El apremio tiene que ver con que los nuevos esposos han convenido en seguir sus estudios en la universidad de Lomonosov de Moscú, tal vez más exclusiva que la Lumumba, a la que también irían imantados los que tienen simpatía por el diablo. Estudiar en aquellas tierras remotas de fríos insoportables era la meca de los izquierdistas de aquellos tiempos cuando el comunismo acaso tenía mejor reputación; ella nunca lo fue, ni siquiera como fiebre temporal incurrió en el desliz ideológico de abrevar en la doctrina roja. “La verdad es que no soy antipartido, los partidos son fundamentales en la democracia ¡más bien que haya varios!”, dice la afanada activista ciudadana de la  Alianza Nacional Constituyente Originaria (ANCO), “también creo que todos de alguna manera tenemos posiciones en el catálogo del pensamiento, yo me ubico en la socialdemocracia, pero la política no me interesó nunca como oficio o devoción, mucho menos esta…”, declara quien organizara a brazo partido la consulta de las tres preguntas —¿no quieren que se Maduro decline, no quieren colaboración internacional en la orfandad, reconocen la asamblea…?— que se desarrolló entre el 6 y el 12 de diciembre de 2020 y que contestaron 7 millones de venezolanos. 

Blanca Rosa Mármol de León asumirá el matrimonio como asume todo, en realidad: con sentido del deber, de tal manera que deja el país y la carrera que es su vocación inapelable por el viaje convertido en proyecto de pareja; ya regresará y culminará con honores sus estudios de Derecho en la Central, con todo y las dificultades de amamantar en plenos exámenes; y ya decidirá, muchos años después, que no estaría mal una bendición eclesiástica. Lo hace cuando arriba al aniversario 25 de casada, es decir cuando le viene en gana. Por cierto, el viaje a Rusia no resultará como lo imaginaron. 

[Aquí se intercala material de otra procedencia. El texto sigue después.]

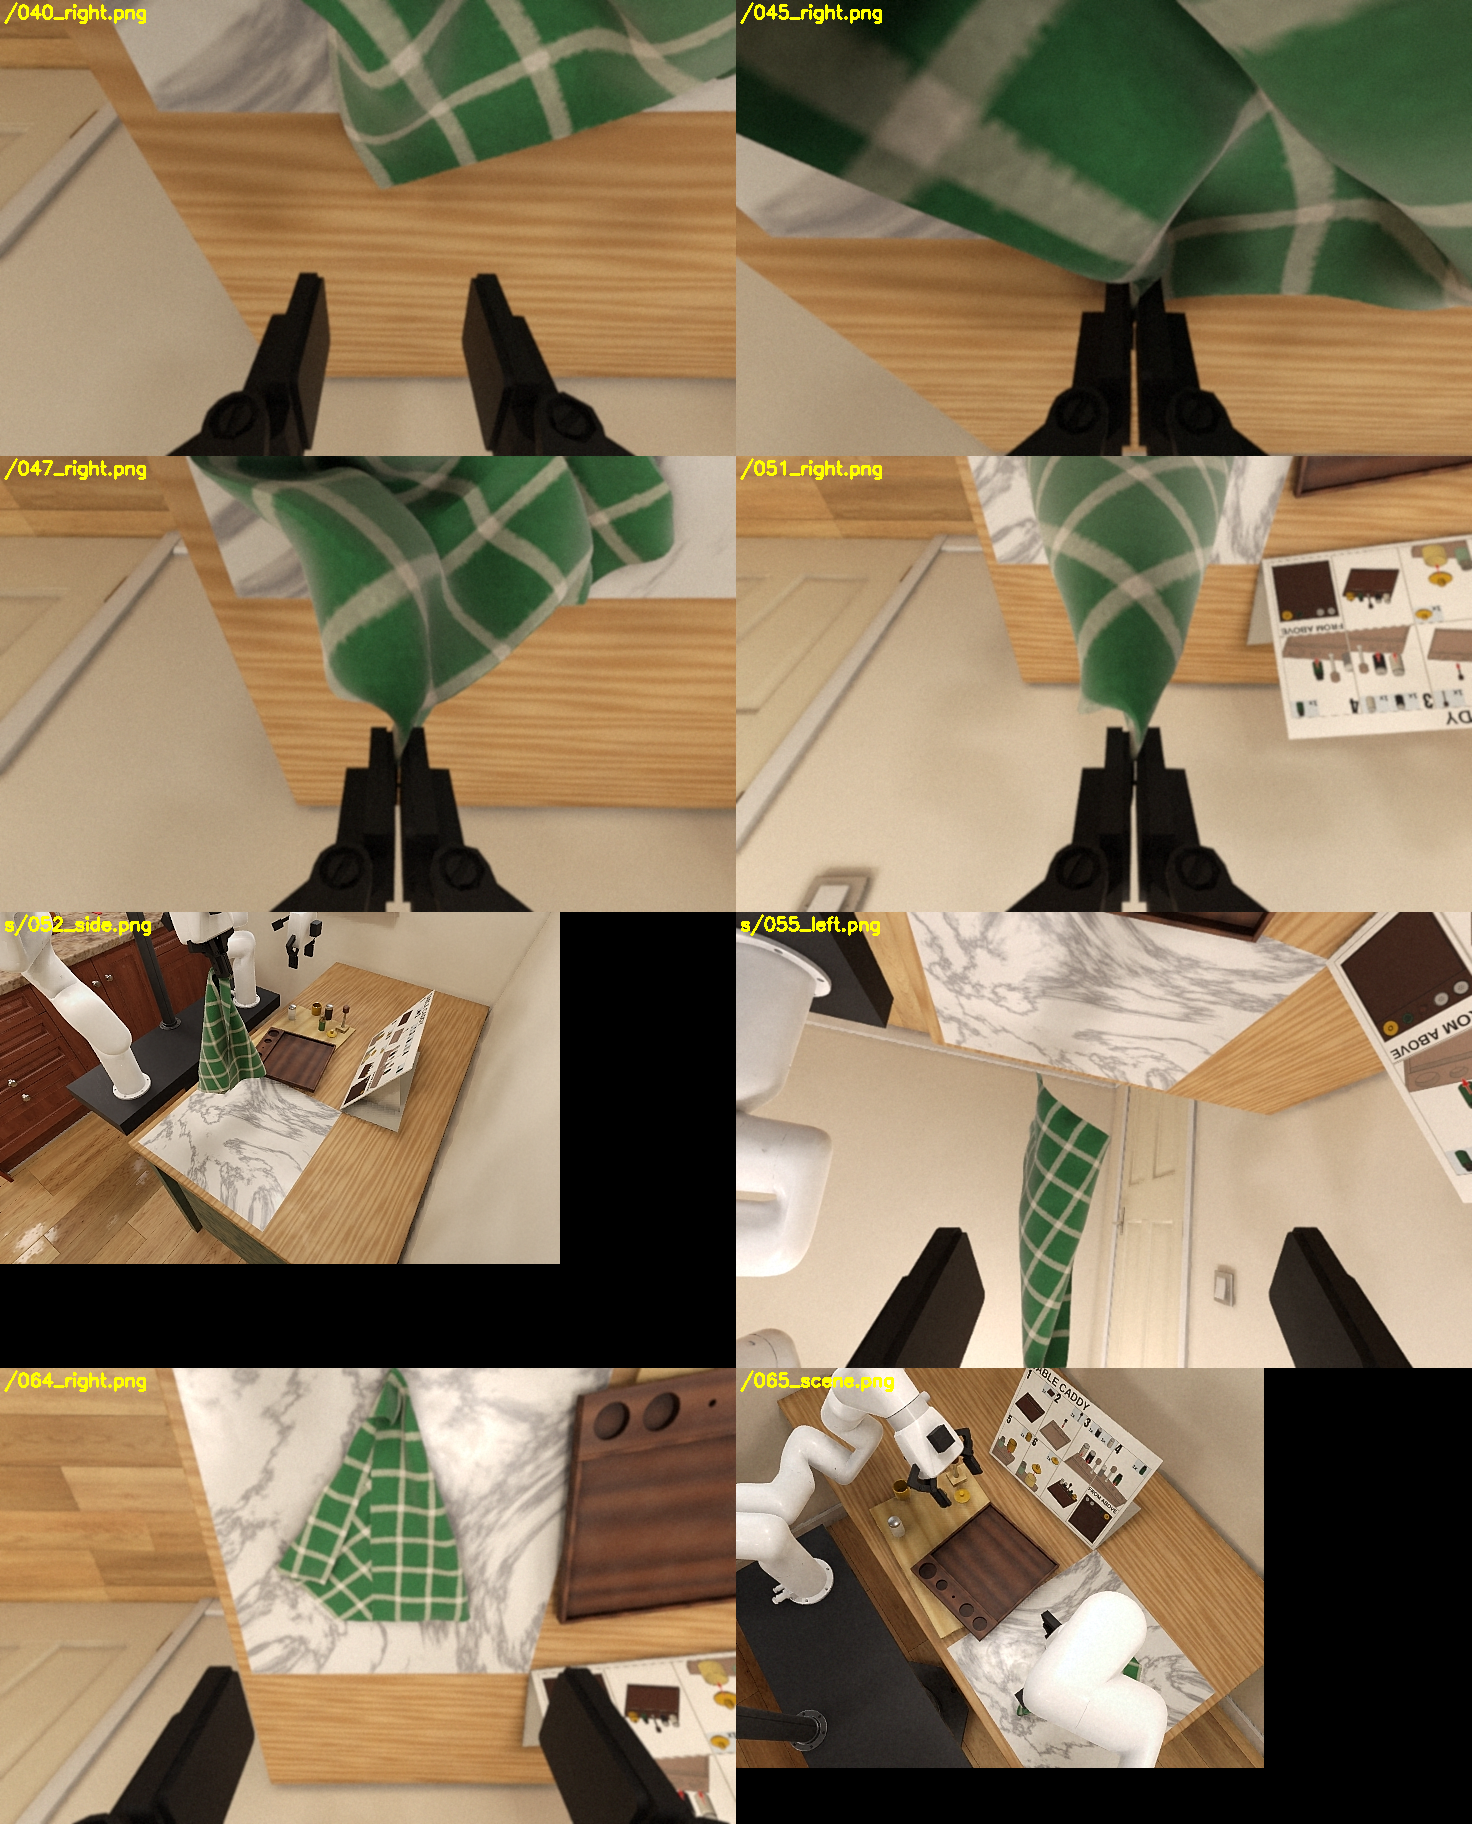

Esposa que convierte su hombro de apoyar en polea —aun hoy—, el marido querrá estudiar Física y ella, Filología. “No le veía ningún sentido aprender leyes allá, no podría aplicar aquellos conocimientos en mi país, y como siempre me gustaron los idiomas y la literatura opté por aprender ruso y sus complicadas declinaciones”. No convierte la mudanza, pues, en asunto de vida o muerte. Pero casi lo es. Vladimir León enferma y pese a que es intervenido quirúrgicamente en tres ocasiones, nada que mejora, por lo que ella decide el regreso. “Había muchos médicos cubanos allá, médicos reales, no como los que vinieron a Venezuela”, desliza bocajarro, “pero ni ellos ni los galenos rusos lograban sanarlo, y debo decir que aquel socialismo parecía eficiente, el Metro funcionaba, los servicios…”. Queda en el tintero el aprendizaje de la lengua de Tolstoi, aunque la entiende bastante, pero no tanto como el francés y el inglés que habla fluidamente; luego se inscribirán los Marmol León en Yale para los posgrados, tiempo después de la vuelta a la patria. Por ahora, llega de Moscú embarazada, del primero de los cuatro hijos.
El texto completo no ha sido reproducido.